От пронзительного свиста турбин заломило уши. На стене заколебался единственный листок календаря.
Светлана догадалась: произвел посадку иркутский…
Она позвонила Петру Ивановичу домой, тайно надеясь, что он еще не уехал рыбачить. Ей ответила жена Петра Ивановича:
— Как же, как же, — проговорила она, — убежал. Вот надел шубу, и айда.
Светлана повесила трубку. Почему она сказала: «Вот надел шубу?» Или просто так? И вспомнила, что Петр Иванович никогда не снимает шапку с серебряными крылышками, даже дома. «Без шапки я как без головы», — говаривал он. Значит, ему оставалось надеть шубу?
Светлана, конечно, не знала, что Петр Иванович в то время, когда жена говорила по телефону, стоял рядом, вконец расстроенный, и никак не мог найти рукав шубейки, и страшным шепотом подсказывал, что надо говорить. А когда она положила трубку, бросил в сердцах:
— Ну и лапша эта Светка! Беда! Ну и удружила мне ее распрекрасная Ирина Фадеевна… — И к жене: — Ну так я побежал…
— Умом тронулся! В ночь-то…
— На вокзале посижу, покоротаю времечко до первой электрички.
И уже горевал, что не будет в этот день веселой рыбалки. Опять Москва не принимает, и в аэропорту поднимется настоящий содом. Каково ему будет сидеть над лункой и думать об этом?
Между тем в зал уже входили первые пассажиры с иркутского. Светлана сквозь стеклянную задвижку наблюдала за ними, как бы сортируя их, заранее определяя, кто чем может ей грозить. Перво-наперво Петр Иванович обучил ее именно этому. Вот двое с детьми… Посмотреть зал матери и ребенка… В пыжиковой шапке. Один, второй, третий… «Эти могут потребовать гостиницу, — вспомнила она наставление Петра Ивановича, — и чтобы им не отказывать…» Военные… «С ними безопасно, люди терпеливые, не капризные», — этому тоже учил ее Петр Иванович.
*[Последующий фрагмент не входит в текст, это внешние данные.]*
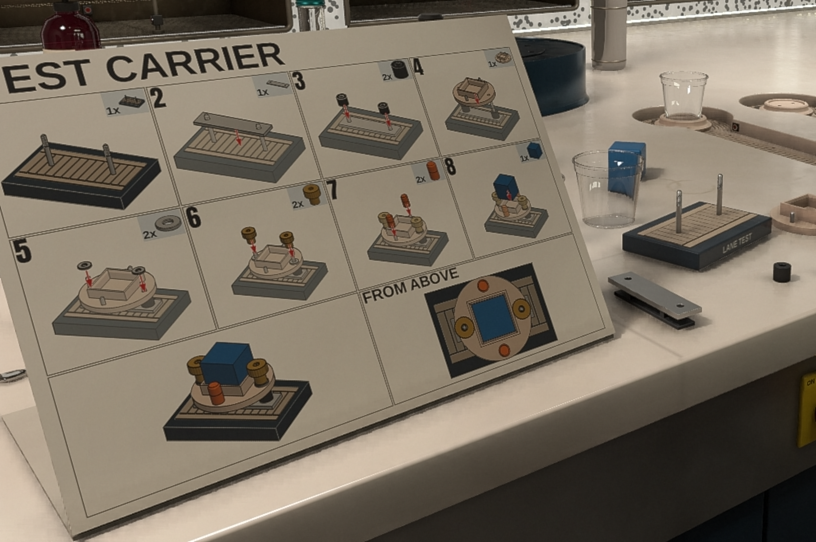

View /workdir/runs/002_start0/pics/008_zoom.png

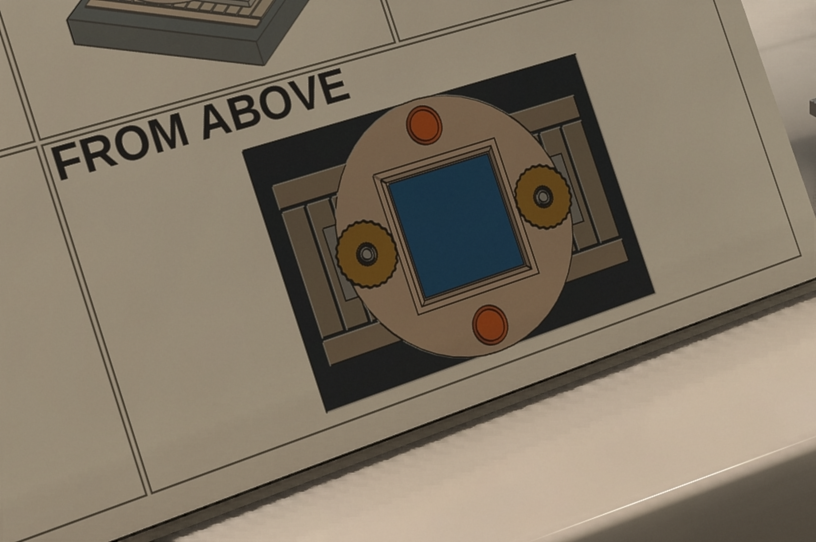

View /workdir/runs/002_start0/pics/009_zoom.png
И тут Светлана увидела тень на стекле в своем окошке, и три пальца, показавшиеся ей очень большими, постучали неуверенно, просительно.
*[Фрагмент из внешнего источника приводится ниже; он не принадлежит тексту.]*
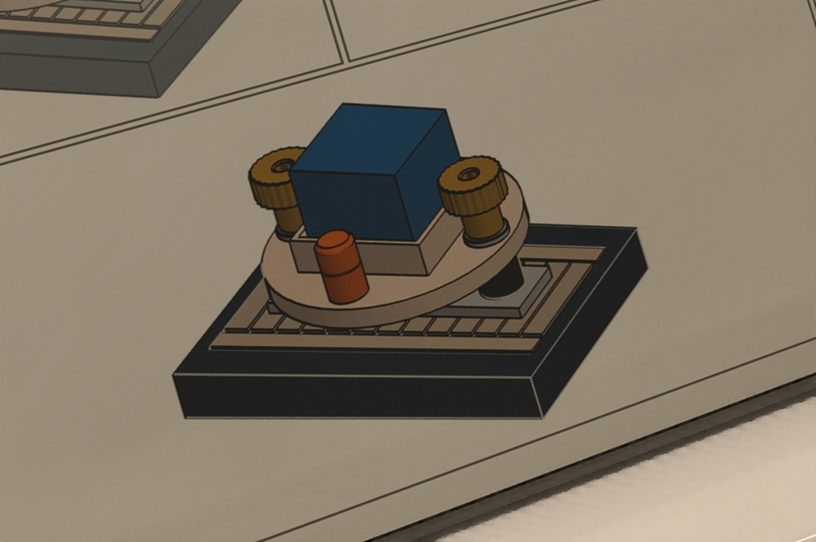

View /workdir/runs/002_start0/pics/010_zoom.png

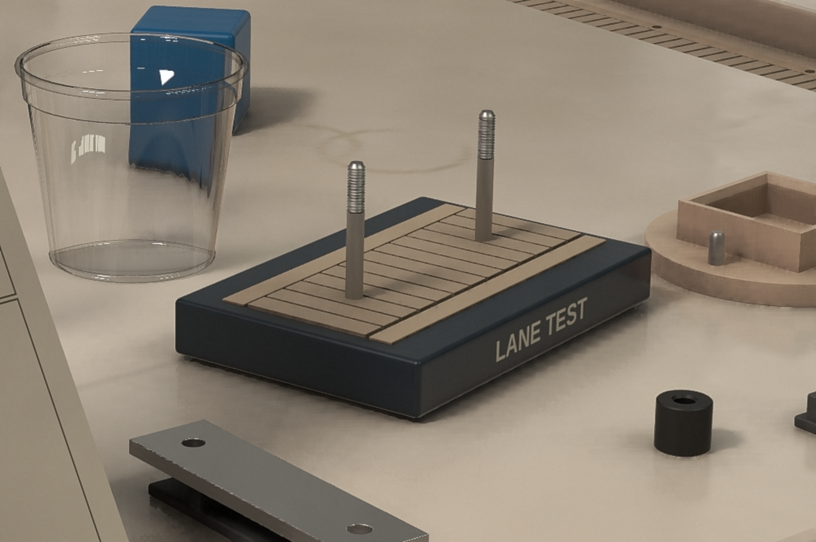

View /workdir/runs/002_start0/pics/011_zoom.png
Она толкнула задвижку. Обросшее щетиной лицо, обветренное, с обметанными простудой губами, с лихорадочным блеском в темных глазах, близко придвинулось к ней. Толстые негнущиеся пальцы осторожно положили на истертый подоконничек помятый листок бумаги.
Это была телеграмма.
Валерию Зобнину вручили эту телеграмму, когда поздним вечером, заглушив трактор и сразу окунувшись в приятную тишину, он вошел в промерзший барак.
Телеграмма была неправдоподобной, нелепой, в нее нельзя было поверить. Но под ней стояло: «Удостоверяю. Врач моршанской больницы Седельников. Заверено печатью». И кому бы потом Валерий Зобнин ее ни показывал, все в нее почему-то верили. Верили, и тут же делали каждый, что мог, чтобы поскорее отправить его в дорогу. У кассира, у которого обычно зимой снегу не выпросишь, нашлись деньги под месячный расчет и отпускные. Заведующая столовой раздобрилась и отвалила ему кусище вареной холодной сохатины и выбрала покрупнее омулей. Наутро подвернулась и машина до Улан-Удэ — главного инженера вызывали в трест, и он на звонок из месткома тотчас согласился: «Место есть, заберу».
И пока Валерий вместе с начальством трясся в холодном «газике» до Улан-Удэ — от Усть-Баргузина это немалый конец; и пока он, ожидая самолета, наблюдал, как бешеная поземка струится по аэродрому, ложится в сугробы поперек него, но самолет все-таки взлетел; и пока он летел над мрачным Хамар-Дабаном, над голубеющим среди белых гор, еще не закованным в ледяную броню осколком Байкала, — он все еще не верил в телеграмму.